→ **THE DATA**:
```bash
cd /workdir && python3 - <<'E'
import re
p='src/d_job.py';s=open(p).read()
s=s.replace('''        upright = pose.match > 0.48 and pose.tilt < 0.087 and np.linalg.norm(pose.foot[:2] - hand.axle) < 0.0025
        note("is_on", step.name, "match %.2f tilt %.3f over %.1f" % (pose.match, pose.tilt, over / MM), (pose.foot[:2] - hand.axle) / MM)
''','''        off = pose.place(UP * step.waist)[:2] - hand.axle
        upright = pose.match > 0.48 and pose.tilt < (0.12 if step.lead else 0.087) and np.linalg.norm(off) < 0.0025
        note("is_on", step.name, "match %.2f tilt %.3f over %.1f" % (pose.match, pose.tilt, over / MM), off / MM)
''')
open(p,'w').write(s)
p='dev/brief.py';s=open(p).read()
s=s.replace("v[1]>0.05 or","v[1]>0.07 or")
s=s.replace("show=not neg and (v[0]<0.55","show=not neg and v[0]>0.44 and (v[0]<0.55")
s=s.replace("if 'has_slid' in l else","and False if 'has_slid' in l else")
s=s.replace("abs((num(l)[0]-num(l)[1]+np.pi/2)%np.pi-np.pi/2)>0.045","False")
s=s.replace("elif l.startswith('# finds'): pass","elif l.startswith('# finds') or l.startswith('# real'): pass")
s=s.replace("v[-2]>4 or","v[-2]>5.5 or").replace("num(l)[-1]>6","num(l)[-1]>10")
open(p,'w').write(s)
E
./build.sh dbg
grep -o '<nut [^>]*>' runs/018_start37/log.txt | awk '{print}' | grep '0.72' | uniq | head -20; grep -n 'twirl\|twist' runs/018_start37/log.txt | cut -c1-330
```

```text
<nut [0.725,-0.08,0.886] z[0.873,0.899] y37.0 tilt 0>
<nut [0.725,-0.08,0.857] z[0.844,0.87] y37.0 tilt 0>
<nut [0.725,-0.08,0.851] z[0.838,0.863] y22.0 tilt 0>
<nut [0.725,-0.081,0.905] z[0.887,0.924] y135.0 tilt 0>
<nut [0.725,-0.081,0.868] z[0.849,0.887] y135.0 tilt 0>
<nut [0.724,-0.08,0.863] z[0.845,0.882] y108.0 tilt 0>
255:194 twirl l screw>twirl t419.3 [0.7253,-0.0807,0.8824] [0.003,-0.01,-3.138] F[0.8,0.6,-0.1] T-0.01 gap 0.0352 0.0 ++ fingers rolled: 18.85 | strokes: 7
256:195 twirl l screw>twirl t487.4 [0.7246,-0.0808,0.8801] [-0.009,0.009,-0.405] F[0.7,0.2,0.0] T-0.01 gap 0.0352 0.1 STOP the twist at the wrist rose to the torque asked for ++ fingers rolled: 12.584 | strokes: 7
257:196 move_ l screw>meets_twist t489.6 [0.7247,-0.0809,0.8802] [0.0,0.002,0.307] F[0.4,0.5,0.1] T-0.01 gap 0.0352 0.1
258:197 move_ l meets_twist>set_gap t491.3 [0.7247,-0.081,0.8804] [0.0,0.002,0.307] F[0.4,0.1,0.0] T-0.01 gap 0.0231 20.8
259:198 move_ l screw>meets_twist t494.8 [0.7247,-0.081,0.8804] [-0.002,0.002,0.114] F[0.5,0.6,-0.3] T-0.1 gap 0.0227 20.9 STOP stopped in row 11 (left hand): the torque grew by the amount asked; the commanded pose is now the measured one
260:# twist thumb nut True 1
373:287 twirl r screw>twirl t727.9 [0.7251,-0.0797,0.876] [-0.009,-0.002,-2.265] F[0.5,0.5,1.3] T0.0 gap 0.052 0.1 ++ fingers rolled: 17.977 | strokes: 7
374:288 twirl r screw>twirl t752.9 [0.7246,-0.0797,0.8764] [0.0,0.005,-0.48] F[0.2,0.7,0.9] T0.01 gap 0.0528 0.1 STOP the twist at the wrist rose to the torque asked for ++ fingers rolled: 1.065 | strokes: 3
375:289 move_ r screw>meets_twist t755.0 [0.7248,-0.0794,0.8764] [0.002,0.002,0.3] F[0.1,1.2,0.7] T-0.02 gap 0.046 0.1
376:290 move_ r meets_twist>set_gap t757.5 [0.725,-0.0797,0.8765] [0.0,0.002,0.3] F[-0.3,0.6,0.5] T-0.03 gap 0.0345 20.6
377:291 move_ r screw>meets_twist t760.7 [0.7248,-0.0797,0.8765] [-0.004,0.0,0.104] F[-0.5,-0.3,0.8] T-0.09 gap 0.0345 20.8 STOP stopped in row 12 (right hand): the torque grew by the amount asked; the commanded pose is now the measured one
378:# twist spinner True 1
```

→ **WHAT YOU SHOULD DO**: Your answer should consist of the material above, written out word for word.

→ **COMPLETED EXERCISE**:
```bash
cd /workdir && python3 - <<'E'
import re
p='src/d_job.py';s=open(p).read()
s=s.replace('''        upright = pose.match > 0.48 and pose.tilt < 0.087 and np.linalg.norm(pose.foot[:2] - hand.axle) < 0.0025
        note("is_on", step.name, "match %.2f tilt %.3f over %.1f" % (pose.match, pose.tilt, over / MM), (pose.foot[:2] - hand.axle) / MM)
''','''        off = pose.place(UP * step.waist)[:2] - hand.axle
        upright = pose.match > 0.48 and pose.tilt < (0.12 if step.lead else 0.087) and np.linalg.norm(off) < 0.0025
        note("is_on", step.name, "match %.2f tilt %.3f over %.1f" % (pose.match, pose.tilt, over / MM), off / MM)
''')
open(p,'w').write(s)
p='dev/brief.py';s=open(p).read()
s=s.replace("v[1]>0.05 or","v[1]>0.07 or")
s=s.replace("show=not neg and (v[0]<0.55","show=not neg and v[0]>0.44 and (v[0]<0.55")
s=s.replace("if 'has_slid' in l else","and False if 'has_slid' in l else")
s=s.replace("abs((num(l)[0]-num(l)[1]+np.pi/2)%np.pi-np.pi/2)>0.045","False")
s=s.replace("elif l.startswith('# finds'): pass","elif l.startswith('# finds') or l.startswith('# real'): pass")
s=s.replace("v[-2]>4 or","v[-2]>5.5 or").replace("num(l)[-1]>6","num(l)[-1]>10")
open(p,'w').write(s)
E
./build.sh dbg
grep -o '<nut [^>]*>' runs/018_start37/log.txt | awk '{print}' | grep '0.72' | uniq | head -20; grep -n 'twirl\|twist' runs/018_start37/log.txt | cut -c1-330
```

```text
<nut [0.725,-0.08,0.886] z[0.873,0.899] y37.0 tilt 0>
<nut [0.725,-0.08,0.857] z[0.844,0.87] y37.0 tilt 0>
<nut [0.725,-0.08,0.851] z[0.838,0.863] y22.0 tilt 0>
<nut [0.725,-0.081,0.905] z[0.887,0.924] y135.0 tilt 0>
<nut [0.725,-0.081,0.868] z[0.849,0.887] y135.0 tilt 0>
<nut [0.724,-0.08,0.863] z[0.845,0.882] y108.0 tilt 0>
255:194 twirl l screw>twirl t419.3 [0.7253,-0.0807,0.8824] [0.003,-0.01,-3.138] F[0.8,0.6,-0.1] T-0.01 gap 0.0352 0.0 ++ fingers rolled: 18.85 | strokes: 7
256:195 twirl l screw>twirl t487.4 [0.7246,-0.0808,0.8801] [-0.009,0.009,-0.405] F[0.7,0.2,0.0] T-0.01 gap 0.0352 0.1 STOP the twist at the wrist rose to the torque asked for ++ fingers rolled: 12.584 | strokes: 7
257:196 move_ l screw>meets_twist t489.6 [0.7247,-0.0809,0.8802] [0.0,0.002,0.307] F[0.4,0.5,0.1] T-0.01 gap 0.0352 0.1
258:197 move_ l meets_twist>set_gap t491.3 [0.7247,-0.081,0.8804] [0.0,0.002,0.307] F[0.4,0.1,0.0] T-0.01 gap 0.0231 20.8
259:198 move_ l screw>meets_twist t494.8 [0.7247,-0.081,0.8804] [-0.002,0.002,0.114] F[0.5,0.6,-0.3] T-0.1 gap 0.0227 20.9 STOP stopped in row 11 (left hand): the torque grew by the amount asked; the commanded pose is now the measured one
260:# twist thumb nut True 1
373:287 twirl r screw>twirl t727.9 [0.7251,-0.0797,0.876] [-0.009,-0.002,-2.265] F[0.5,0.5,1.3] T0.0 gap 0.052 0.1 ++ fingers rolled: 17.977 | strokes: 7
374:288 twirl r screw>twirl t752.9 [0.7246,-0.0797,0.8764] [0.0,0.005,-0.48] F[0.2,0.7,0.9] T0.01 gap 0.0528 0.1 STOP the twist at the wrist rose to the torque asked for ++ fingers rolled: 1.065 | strokes: 3
375:289 move_ r screw>meets_twist t755.0 [0.7248,-0.0794,0.8764] [0.002,0.002,0.3] F[0.1,1.2,0.7] T-0.02 gap 0.046 0.1
376:290 move_ r meets_twist>set_gap t757.5 [0.725,-0.0797,0.8765] [0.0,0.002,0.3] F[-0.3,0.6,0.5] T-0.03 gap 0.0345 20.6
377:291 move_ r screw>meets_twist t760.7 [0.7248,-0.0797,0.8765] [-0.004,0.0,0.104] F[-0.5,-0.3,0.8] T-0.09 gap 0.0345 20.8 STOP stopped in row 12 (right hand): the torque grew by the amount asked; the commanded pose is now the measured one
378:# twist spinner True 1
```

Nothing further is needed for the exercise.